SERCA2b undergoes reorganization during oocyte maturation and forms cortical clusters in MII eggs. (A) The subcellular distribution of SERCA2b and ER was analyzed using EGFP (top panel) and DsRed-tagged (middle panel) fusion proteins, respectively. Representative images taken at the equatorial plane are shown. The observations were performed at 0, 4, 8 and 12 hours after initiation of in vitro maturation, which corresponded with GV, GVBD, MI and MII stages, respectively; corresponding DIC images are shown in the bottom panel. (B) Images of high expression of SERCA2b-EGFP in GV oocytes and in-vitro-matured MII eggs (top panel), which was achieved by injection of 1 µg/µl cRNA, and higher magnification views of the selected area (middle panel) where differences in SERCA2b distribution between the two stages can be observed.
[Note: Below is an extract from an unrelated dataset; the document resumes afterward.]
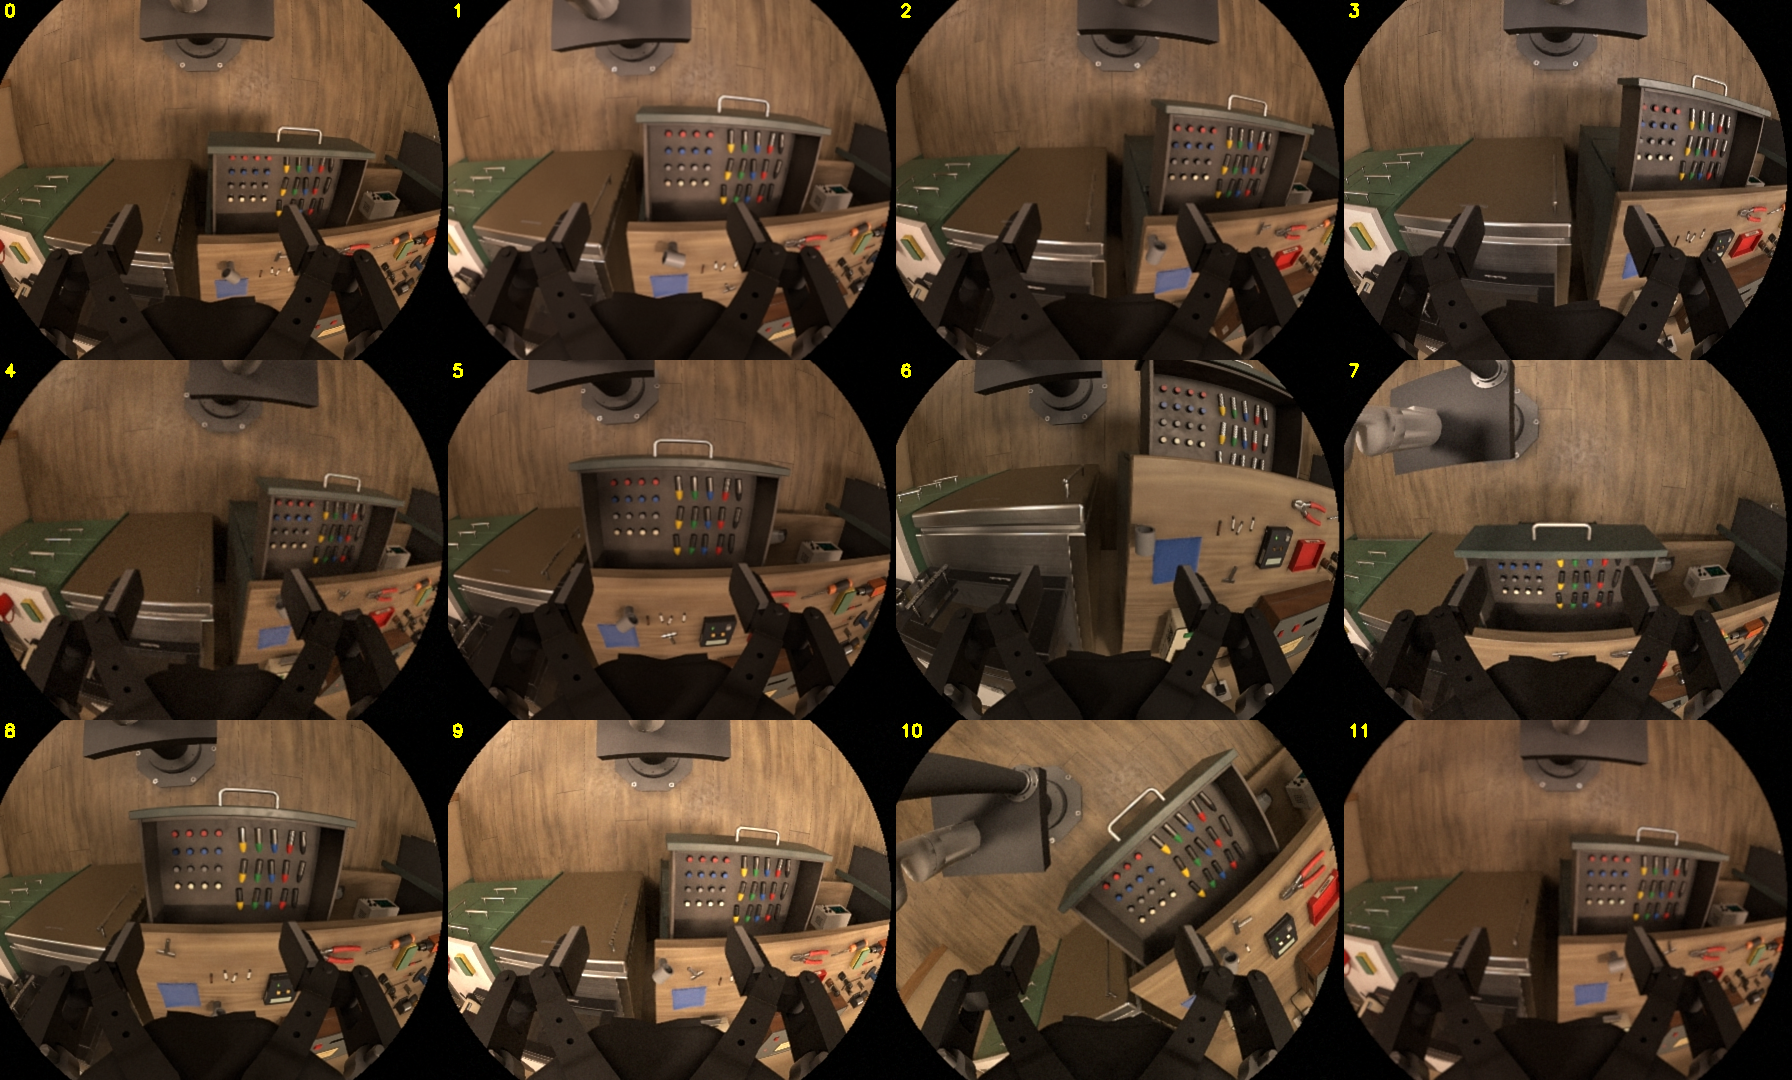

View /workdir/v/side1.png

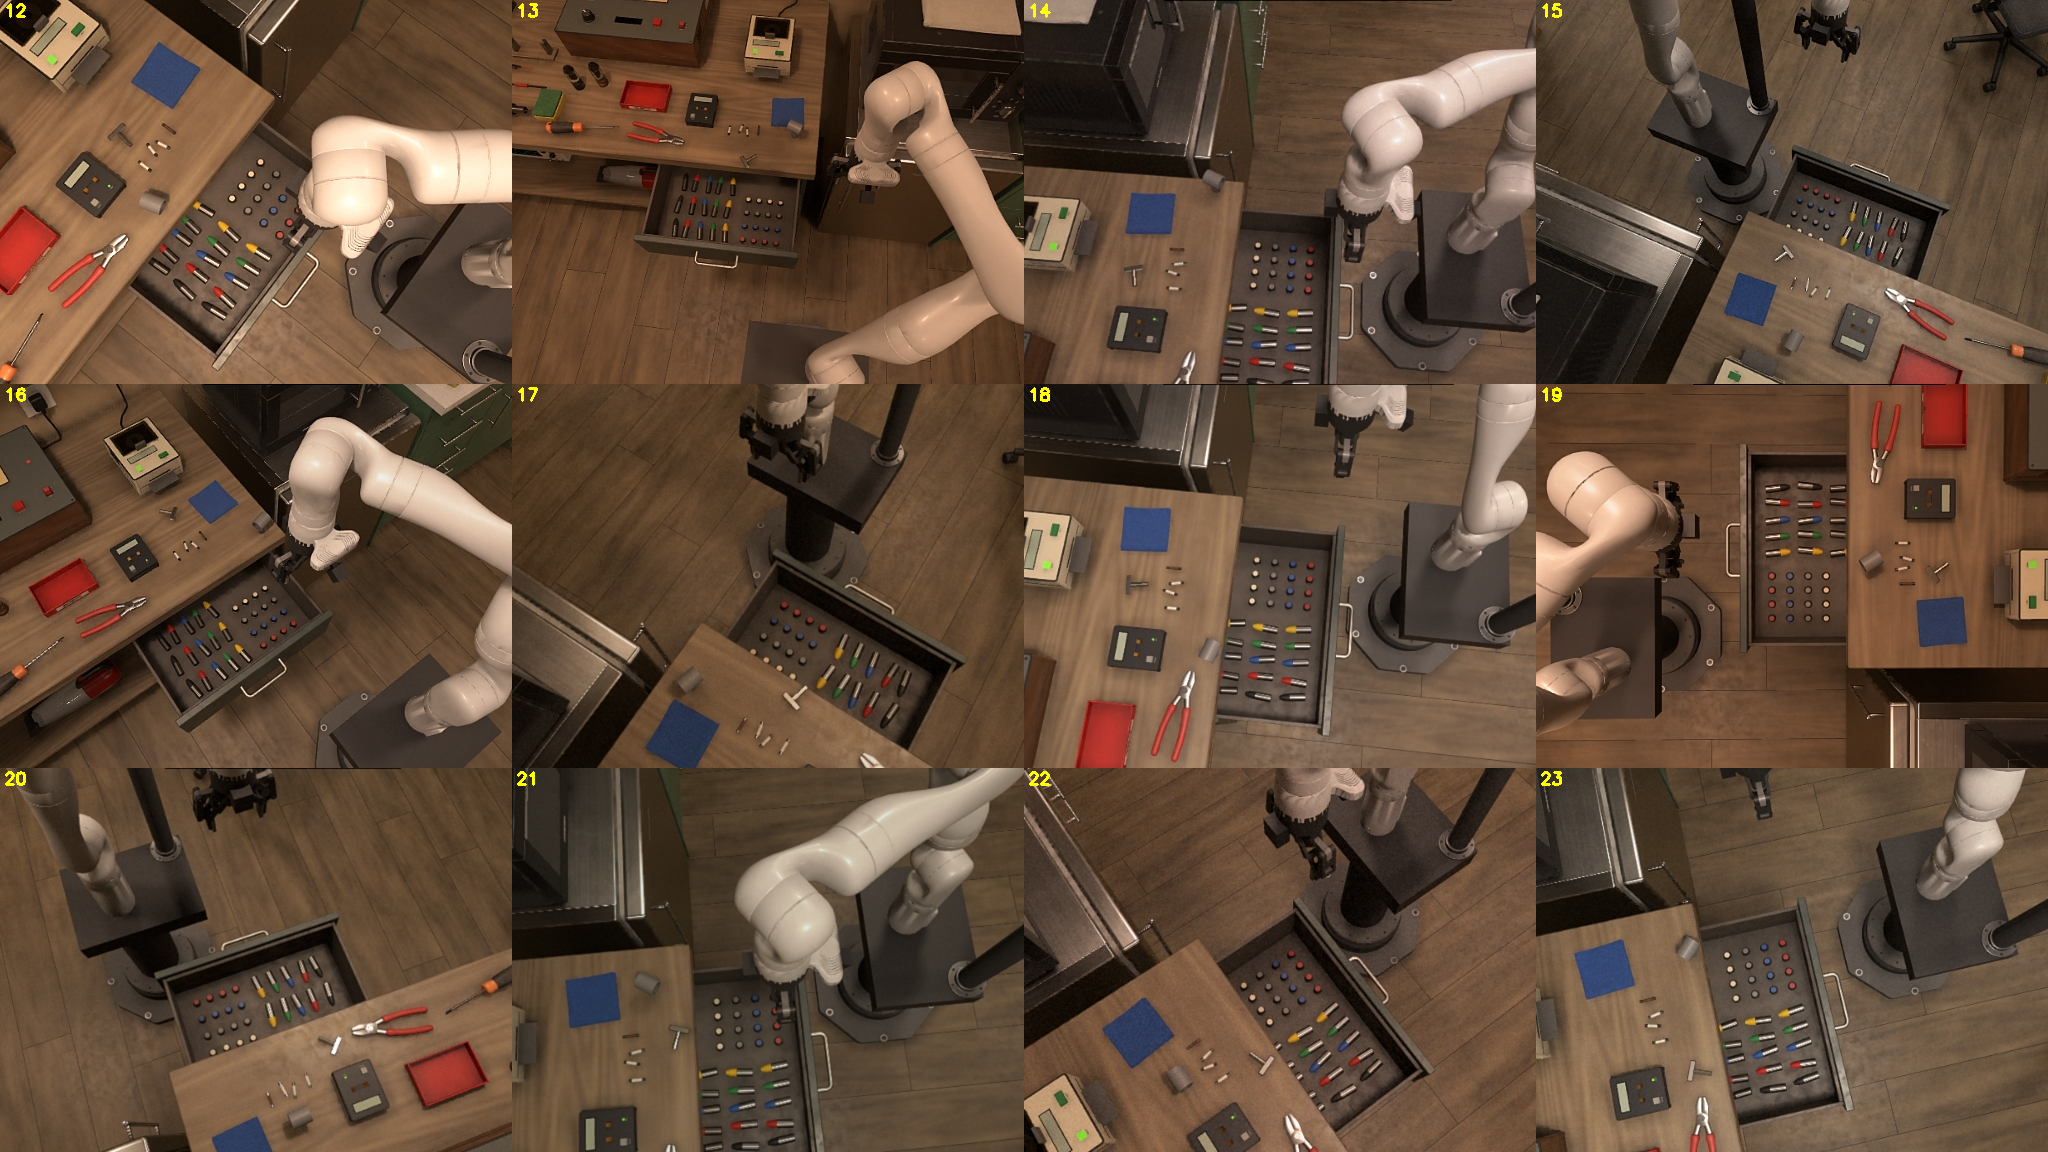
Levels of SERCA2b-EGFP expression were confirmed by western blot analysis (50 oocytes/eggs per lane) using antibody specific to SERCA2b (bottom panel). (C) Expression of SERCA2b-EGFP in in-vivo-matured MII eggs, 2PB or PN zygotes and two-cell embryo. (D) GV oocytes expressing SERCA2b-EGFP were matured in the presence of 100 ng/ml colcemid or 1 µM Latruculin A and observations were performed at 4 and 12 hours of in vitro maturation; typical equatorial sections are shown.

Fig. 8.

SERCA2b overexpression alters Ca²⁺ responses in oocytes/eggs. (A) [Ca²⁺]_ER levels were estimated from [Ca²⁺]_i responses induced by addition of 2 µM ionomycin in Ca²⁺ free medium and representative traces of Fura-2 emission ratios are shown. The comparison of fluorescent [Ca²⁺]_i peaks between stages is shown in a bar graph to the right of the traces (n = 18–26). Error bars represent s.e.m. and bars with different superscripts are significantly different (P<0.05). (B) Meiotic progression to the MII stage indicated as the percentage of oocytes with extrusion of the first polar body (n = 16–23). (C) IP₃-induced Ca²⁺ release obtained after photolysis of cIP₃ release (0.25 mM) by a flash of UV (arrow; 0.1 second). Representative traces of increases of Fluo-4 fluorescence caused by cIP₃ in control (black trace; n = 29) and in oocytes overexpressing SERCA2b (red trace; n = 24) are shown. The percentage of oocytes showing repetitive [Ca²⁺]_i rises were compared and displayed in a bar graph to the right. Asterisk indicates statistical significance (*P<0.01, Chi-squared test). (D) The relative emission ratio of D1ER (the value at the beginning of measurement was defined as 1; black line) and [Ca²⁺]_i (Rhod-2; red trace) during PLCζ-induced oscillations were measured and representative traces are shown in control (n = 14) and in SERCA2b-overexpressing eggs (n = 20). Bar graphs show comparison of [Ca²⁺]_ER basal levels ∼180 minutes after initiation of monitoring. *P<0.05, Student's t-test.